Выпучив глаза, Варфоломей несколько мгновений смотрел на неё. Потом раскатисто расхохотался, обнажая здоровые зубы, какими, наверно, и железо жевать не страшно.
– Во загнула! У тебя с башкою всё нормально? Киса! А ты знаешь, что этот «листочек»… Ну, то есть, я вот этим кулаком бугая трехлетнего сбиваю с ног? Ох, развеселила ты меня! – Он пригубил из горлышка бутылки. – Развеселила. Ха-ха…
Он поднялся, пошарил у ободверины: накинул тугой заржавелый крючок. Лениво стал снимать с себя грубую рубаху, похожую на кирзу. Хмельная улыбка бродила по рыжей физиономии.
– Киса, – тихо приказал, – гаси наш свадебный огонь!
Девушка ответила серьезно:
– Венчальные свечи задувать нужно разом, чтобы жить вместе и умереть вместе!
Варфоломей внезапно разозлился:
– Дура ты или прикидываешься? А ну, иди сюда! – Он схватил за кофточку, рванул – на грязный пол упали два светлых ситцевых куска. Олеська испуганно взвизгнула и отскочила, и, чтобы хоть чем-то прикрыться, руку машинально протянула к белой волчьей шкуре на нарах; крепко прижала к груди.
Парень усмехнулся, любуясь её новым одеянием.
– Волчица, да и только! Прям-таки Волхитка! Ладно, не сверли меня глазами!.. Повоспитывала – и хватит. Теперь моя очередь. Не дрожи, киса, не бойся – даже юбка не помнётся!..
Он расставил руки, шагнул и сгреб её в охапку – вместе с волчьей шкурой. Волосатый обнажённый торс, комковато и упруго набитый мышцами, придавил Олеськино лицо. Задыхаясь, она откинула голову и неожиданно сильно укусила за рыжую руку.
Приглушенно рыкнув, он швырнул её на нары.

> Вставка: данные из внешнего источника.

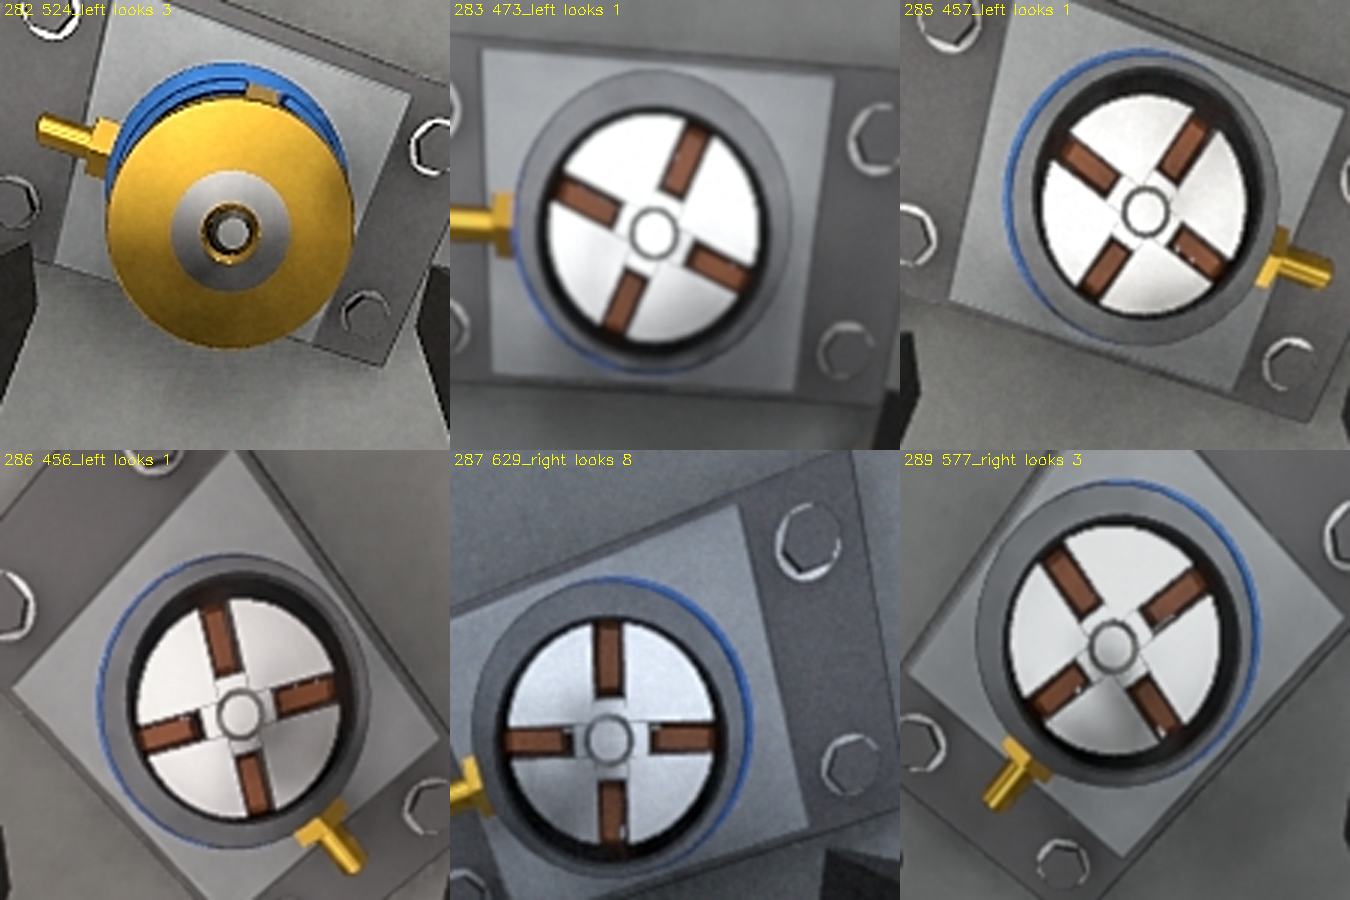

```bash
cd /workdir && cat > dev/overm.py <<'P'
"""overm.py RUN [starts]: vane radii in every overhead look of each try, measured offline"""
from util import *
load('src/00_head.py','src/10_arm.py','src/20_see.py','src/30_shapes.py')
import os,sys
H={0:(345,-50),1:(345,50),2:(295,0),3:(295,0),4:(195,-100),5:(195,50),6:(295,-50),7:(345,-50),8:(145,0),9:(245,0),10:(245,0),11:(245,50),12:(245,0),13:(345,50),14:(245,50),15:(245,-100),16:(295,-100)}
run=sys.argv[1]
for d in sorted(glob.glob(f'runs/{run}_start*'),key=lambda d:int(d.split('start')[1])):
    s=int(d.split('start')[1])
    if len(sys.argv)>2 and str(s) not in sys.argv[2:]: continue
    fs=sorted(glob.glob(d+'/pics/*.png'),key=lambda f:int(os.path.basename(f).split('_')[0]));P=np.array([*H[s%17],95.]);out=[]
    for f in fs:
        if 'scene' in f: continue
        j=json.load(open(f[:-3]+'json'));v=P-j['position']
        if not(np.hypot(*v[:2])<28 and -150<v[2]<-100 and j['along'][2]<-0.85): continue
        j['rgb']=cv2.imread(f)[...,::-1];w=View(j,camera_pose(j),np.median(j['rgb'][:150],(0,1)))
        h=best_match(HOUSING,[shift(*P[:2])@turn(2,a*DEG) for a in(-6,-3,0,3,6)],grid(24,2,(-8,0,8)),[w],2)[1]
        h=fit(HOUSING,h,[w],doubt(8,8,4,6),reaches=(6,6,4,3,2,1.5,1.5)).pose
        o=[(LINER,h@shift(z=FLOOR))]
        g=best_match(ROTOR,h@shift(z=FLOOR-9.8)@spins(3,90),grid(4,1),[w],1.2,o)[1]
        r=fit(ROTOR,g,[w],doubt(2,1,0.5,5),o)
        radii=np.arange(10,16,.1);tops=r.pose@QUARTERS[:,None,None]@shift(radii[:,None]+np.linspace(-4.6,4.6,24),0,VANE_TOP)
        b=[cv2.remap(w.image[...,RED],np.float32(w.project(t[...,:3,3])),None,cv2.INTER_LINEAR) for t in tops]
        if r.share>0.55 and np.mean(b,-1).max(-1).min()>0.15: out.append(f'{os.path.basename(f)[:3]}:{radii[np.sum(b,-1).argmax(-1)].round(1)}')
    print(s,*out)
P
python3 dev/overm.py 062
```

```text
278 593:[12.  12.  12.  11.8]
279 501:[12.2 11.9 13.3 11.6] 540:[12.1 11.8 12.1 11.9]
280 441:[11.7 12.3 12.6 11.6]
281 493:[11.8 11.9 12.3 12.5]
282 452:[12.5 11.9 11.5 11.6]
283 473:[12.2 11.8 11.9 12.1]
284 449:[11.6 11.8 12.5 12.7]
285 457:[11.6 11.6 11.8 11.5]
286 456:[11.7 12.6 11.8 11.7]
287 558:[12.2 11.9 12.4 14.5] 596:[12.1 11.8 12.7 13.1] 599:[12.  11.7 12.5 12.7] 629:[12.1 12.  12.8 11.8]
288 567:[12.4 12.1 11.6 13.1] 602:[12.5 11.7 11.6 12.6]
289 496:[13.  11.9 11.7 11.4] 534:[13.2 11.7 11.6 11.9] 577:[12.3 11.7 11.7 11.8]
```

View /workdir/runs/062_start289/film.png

– У-у, волчица! – азартно хохотнул, потирая укус выше локтя. – Хорошо! Мне это нравится! Иш-шо давай!
– Не подходи!
Она забилась в угол. Дальше случилось невероятное. Блеснула молния, ударил гром: с потолка посыпалась труха и куски подгнившей дранки: на несколько мгновений этот мусор запорошил Варфоломею глаза. А когда он снова посмотрел – перед ним стояла высокая грудастая волчица. Хриплое дыхание клокотало в горле взлохмаченного зверя: зеленоватые зрачки зло и раскаленно фосфоресцировали во мгле.

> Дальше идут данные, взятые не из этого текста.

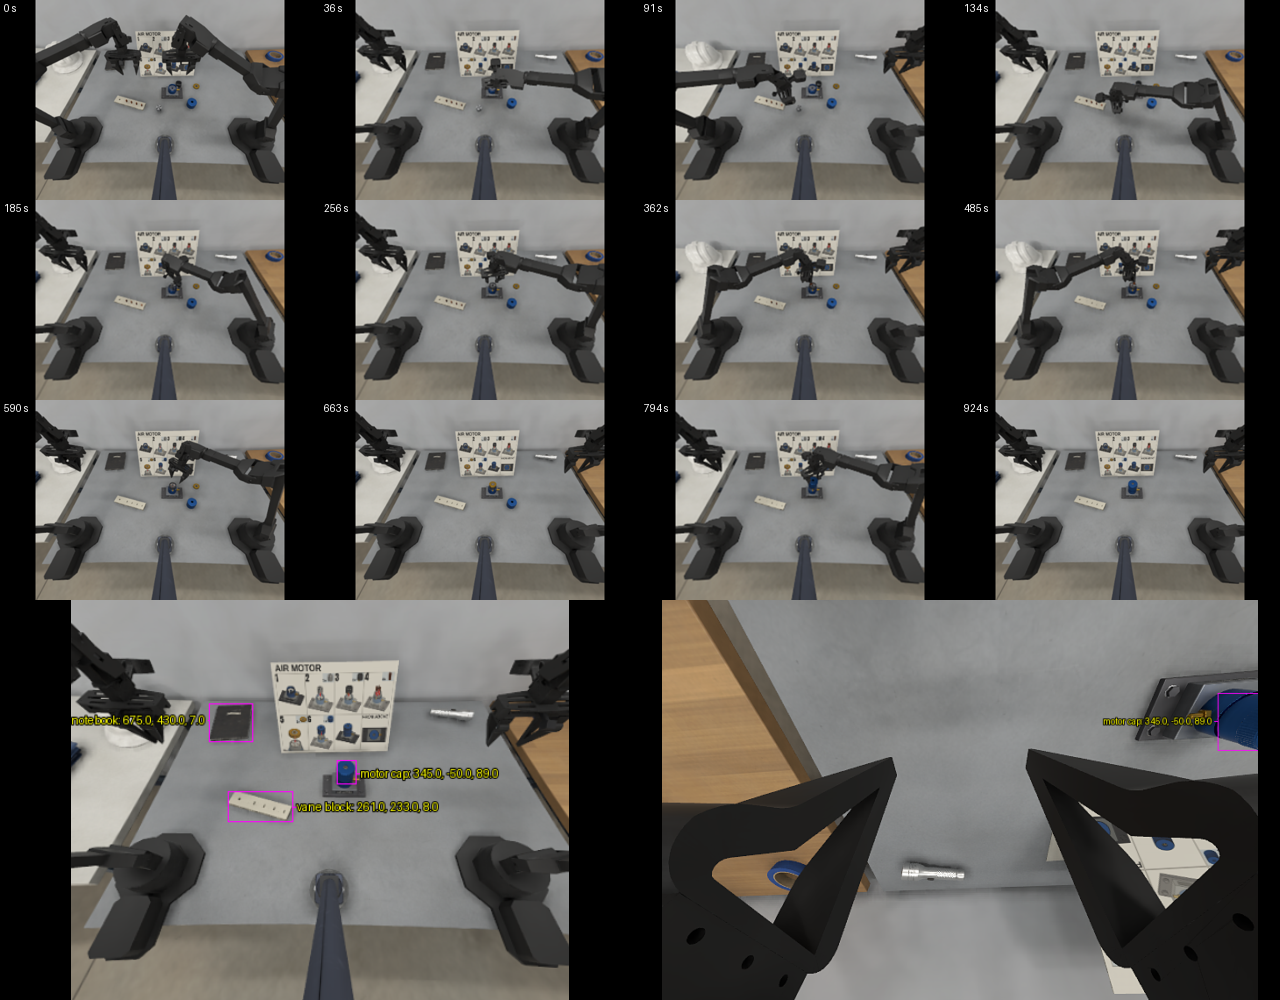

Хмельному Ворке показалось: девка в волчьей шкуре. Но волчица распахнула горячую пасть, утыканную клыками, грозно зарычала – и хмель из головы как ветром выдуло. Парень попятился.
Оседая на задние лапы, волчица метнулась под горло. Он успел защититься рукою. Сверкнули зубы… Кровь хлестанула из руки, разорванной до кости… В голове помутилось, но звериный инстинкт самосохранения заставил Ворку левой, уцелевшей рукой схватить бутылку со стола: он размахнулся и обрушил между волчьих глаз… брызнули и зазвенели осколки.